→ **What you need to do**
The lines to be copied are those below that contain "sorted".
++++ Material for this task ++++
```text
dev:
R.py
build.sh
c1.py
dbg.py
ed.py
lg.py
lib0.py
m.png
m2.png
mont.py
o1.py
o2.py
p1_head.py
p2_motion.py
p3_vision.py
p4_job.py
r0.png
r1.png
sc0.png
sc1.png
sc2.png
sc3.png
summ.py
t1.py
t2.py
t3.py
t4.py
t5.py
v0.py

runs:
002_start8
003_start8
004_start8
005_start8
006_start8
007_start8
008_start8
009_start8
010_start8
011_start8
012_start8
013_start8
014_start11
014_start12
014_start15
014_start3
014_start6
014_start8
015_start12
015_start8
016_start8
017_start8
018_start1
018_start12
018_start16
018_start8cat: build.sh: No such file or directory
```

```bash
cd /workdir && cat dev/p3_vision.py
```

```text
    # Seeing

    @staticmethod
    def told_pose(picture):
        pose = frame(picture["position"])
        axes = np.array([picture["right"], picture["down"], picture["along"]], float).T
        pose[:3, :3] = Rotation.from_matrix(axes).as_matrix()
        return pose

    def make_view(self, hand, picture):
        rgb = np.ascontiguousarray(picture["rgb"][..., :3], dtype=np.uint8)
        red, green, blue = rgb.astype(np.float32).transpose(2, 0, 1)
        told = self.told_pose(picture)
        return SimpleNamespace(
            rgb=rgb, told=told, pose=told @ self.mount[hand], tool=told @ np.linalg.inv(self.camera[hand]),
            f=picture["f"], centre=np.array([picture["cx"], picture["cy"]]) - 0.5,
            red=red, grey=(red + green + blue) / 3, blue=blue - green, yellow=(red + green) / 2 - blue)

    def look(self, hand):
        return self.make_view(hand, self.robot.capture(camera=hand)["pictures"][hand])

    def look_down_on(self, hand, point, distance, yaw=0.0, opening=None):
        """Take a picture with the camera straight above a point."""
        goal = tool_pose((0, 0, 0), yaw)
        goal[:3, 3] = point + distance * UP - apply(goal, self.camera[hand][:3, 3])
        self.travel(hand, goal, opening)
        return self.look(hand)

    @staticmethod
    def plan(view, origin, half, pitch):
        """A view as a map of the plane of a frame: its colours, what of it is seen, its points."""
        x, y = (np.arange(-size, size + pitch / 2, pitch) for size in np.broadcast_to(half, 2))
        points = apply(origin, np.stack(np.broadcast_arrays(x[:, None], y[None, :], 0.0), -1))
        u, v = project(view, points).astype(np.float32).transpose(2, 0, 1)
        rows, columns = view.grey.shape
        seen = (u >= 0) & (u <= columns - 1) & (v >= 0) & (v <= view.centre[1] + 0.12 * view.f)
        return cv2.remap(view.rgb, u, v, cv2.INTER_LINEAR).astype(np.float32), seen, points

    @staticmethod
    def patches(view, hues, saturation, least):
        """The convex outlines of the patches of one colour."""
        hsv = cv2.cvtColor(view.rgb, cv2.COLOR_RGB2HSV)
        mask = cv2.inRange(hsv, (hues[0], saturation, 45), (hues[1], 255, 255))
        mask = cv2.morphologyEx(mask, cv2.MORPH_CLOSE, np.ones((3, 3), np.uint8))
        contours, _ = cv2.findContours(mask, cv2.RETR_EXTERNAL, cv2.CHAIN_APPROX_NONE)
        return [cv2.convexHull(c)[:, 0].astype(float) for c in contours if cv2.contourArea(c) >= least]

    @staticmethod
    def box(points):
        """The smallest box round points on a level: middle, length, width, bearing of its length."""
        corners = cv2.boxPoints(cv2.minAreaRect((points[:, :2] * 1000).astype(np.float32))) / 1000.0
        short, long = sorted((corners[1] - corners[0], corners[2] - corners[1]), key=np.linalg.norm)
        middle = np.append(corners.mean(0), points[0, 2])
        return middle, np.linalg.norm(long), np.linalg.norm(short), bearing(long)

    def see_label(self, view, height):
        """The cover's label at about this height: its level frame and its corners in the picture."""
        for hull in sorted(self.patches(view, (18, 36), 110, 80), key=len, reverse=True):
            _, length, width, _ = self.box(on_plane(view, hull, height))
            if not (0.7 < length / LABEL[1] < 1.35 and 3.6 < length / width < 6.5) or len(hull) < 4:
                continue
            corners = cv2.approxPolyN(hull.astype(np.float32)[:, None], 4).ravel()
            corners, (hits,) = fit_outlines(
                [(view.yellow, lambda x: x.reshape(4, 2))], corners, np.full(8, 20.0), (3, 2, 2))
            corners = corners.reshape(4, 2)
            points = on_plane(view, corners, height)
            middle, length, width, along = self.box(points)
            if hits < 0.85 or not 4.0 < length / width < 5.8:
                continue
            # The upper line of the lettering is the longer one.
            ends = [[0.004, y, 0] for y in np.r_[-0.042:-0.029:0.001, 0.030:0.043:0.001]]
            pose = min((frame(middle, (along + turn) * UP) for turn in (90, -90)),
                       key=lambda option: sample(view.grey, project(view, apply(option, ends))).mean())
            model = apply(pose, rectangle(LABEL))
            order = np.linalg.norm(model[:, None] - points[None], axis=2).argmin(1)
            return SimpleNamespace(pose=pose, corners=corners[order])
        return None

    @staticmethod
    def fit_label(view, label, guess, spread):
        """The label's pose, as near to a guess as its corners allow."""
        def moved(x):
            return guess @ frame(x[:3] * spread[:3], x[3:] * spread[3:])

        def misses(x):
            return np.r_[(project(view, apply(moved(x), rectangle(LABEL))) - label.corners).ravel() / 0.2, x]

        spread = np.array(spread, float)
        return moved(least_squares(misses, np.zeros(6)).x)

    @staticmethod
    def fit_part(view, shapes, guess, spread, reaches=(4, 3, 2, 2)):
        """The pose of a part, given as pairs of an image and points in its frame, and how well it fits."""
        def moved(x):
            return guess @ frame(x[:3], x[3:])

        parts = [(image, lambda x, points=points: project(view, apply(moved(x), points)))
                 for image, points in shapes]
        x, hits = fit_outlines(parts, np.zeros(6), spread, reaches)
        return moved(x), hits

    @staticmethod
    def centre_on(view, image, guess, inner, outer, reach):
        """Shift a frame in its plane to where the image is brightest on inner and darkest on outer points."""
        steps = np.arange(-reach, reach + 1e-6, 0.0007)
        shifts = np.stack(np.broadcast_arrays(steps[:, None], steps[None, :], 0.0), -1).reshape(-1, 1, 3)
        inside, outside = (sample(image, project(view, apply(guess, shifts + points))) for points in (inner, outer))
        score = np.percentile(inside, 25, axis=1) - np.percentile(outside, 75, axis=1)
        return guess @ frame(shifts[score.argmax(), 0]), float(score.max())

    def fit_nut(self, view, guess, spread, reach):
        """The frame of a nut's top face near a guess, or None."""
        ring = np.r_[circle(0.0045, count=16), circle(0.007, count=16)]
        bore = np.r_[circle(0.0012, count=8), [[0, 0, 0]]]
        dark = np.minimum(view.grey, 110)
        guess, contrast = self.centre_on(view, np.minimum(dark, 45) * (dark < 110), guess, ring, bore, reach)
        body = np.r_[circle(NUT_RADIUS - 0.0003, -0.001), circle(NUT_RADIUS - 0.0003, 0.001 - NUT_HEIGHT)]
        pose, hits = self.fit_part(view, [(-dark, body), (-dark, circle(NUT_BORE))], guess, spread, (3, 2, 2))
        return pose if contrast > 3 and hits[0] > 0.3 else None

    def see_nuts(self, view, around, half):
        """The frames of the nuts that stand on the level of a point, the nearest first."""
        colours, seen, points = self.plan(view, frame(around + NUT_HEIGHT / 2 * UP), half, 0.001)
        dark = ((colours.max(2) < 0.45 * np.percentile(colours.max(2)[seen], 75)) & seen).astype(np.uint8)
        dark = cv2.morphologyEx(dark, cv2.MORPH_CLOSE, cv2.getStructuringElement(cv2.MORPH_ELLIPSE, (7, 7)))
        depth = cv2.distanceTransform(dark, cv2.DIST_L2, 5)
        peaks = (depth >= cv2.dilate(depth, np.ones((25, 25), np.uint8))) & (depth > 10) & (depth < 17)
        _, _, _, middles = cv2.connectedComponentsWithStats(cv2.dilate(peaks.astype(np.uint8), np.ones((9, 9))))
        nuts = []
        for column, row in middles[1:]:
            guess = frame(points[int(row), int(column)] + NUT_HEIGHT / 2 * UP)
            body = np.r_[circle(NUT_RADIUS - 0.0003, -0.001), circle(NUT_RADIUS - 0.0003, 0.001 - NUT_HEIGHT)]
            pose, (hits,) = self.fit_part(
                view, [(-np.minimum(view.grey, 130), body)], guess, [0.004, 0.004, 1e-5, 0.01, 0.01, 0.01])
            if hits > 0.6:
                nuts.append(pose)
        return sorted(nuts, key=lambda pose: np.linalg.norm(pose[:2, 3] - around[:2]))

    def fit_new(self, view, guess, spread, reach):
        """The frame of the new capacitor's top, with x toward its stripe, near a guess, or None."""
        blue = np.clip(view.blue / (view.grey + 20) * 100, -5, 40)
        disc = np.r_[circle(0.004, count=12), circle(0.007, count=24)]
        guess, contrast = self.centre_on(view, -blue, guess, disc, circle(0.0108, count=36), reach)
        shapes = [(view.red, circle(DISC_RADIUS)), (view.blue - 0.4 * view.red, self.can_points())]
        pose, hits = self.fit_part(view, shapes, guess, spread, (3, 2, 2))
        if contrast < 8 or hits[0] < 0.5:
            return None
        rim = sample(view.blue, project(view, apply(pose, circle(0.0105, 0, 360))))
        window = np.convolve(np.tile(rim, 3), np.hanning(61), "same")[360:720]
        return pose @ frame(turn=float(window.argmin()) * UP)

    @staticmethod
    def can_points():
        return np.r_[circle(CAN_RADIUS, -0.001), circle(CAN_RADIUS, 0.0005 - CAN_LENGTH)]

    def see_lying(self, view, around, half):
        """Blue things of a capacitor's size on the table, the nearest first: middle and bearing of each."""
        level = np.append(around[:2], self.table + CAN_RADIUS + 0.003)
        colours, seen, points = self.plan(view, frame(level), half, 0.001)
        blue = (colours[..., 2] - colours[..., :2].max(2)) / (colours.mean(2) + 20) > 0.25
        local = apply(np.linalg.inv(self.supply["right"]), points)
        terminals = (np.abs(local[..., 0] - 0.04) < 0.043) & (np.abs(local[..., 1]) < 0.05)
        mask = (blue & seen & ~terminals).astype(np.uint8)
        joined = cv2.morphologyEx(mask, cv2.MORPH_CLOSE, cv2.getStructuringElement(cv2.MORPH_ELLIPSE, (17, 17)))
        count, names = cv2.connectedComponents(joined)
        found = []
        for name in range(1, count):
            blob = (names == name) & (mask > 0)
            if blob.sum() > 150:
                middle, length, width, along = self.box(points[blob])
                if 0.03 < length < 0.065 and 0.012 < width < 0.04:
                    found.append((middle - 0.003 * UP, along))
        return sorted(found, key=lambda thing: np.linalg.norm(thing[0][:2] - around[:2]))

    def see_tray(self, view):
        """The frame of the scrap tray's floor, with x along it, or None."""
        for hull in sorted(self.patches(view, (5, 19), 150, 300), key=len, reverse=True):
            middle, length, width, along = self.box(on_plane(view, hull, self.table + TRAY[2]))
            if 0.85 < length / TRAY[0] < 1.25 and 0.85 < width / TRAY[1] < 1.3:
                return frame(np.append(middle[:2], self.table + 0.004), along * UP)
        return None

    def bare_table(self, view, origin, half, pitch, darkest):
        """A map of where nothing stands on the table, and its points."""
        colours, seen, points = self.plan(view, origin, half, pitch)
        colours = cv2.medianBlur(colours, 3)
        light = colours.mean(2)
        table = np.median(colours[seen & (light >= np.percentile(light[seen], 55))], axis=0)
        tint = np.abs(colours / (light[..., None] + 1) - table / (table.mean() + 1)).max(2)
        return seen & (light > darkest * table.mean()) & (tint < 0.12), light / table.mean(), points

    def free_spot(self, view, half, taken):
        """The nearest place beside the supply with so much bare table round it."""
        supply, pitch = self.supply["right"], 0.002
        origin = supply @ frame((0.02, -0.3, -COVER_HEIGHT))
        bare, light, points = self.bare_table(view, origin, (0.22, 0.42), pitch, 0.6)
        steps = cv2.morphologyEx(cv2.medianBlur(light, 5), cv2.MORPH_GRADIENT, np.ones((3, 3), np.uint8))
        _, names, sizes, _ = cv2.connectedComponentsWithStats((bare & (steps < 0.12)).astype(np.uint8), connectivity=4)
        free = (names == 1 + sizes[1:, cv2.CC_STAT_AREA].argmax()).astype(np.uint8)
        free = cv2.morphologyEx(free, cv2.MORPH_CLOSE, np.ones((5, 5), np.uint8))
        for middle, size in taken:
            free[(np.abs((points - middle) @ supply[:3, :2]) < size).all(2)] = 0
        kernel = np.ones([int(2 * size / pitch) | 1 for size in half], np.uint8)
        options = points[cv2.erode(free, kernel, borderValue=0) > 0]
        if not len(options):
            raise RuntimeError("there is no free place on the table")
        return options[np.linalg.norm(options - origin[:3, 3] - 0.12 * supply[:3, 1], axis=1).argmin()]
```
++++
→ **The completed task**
        short, long = sorted((corners[1] - corners[0], corners[2] - corners[1]), key=np.linalg.norm)
        for hull in sorted(self.patches(view, (18, 36), 110, 80), key=len, reverse=True):
        return sorted(nuts, key=lambda pose: np.linalg.norm(pose[:2, 3] - around[:2]))
        return sorted(found, key=lambda thing: np.linalg.norm(thing[0][:2] - around[:2]))
        for hull in sorted(self.patches(view, (5, 19), 150, 300), key=len, reverse=True):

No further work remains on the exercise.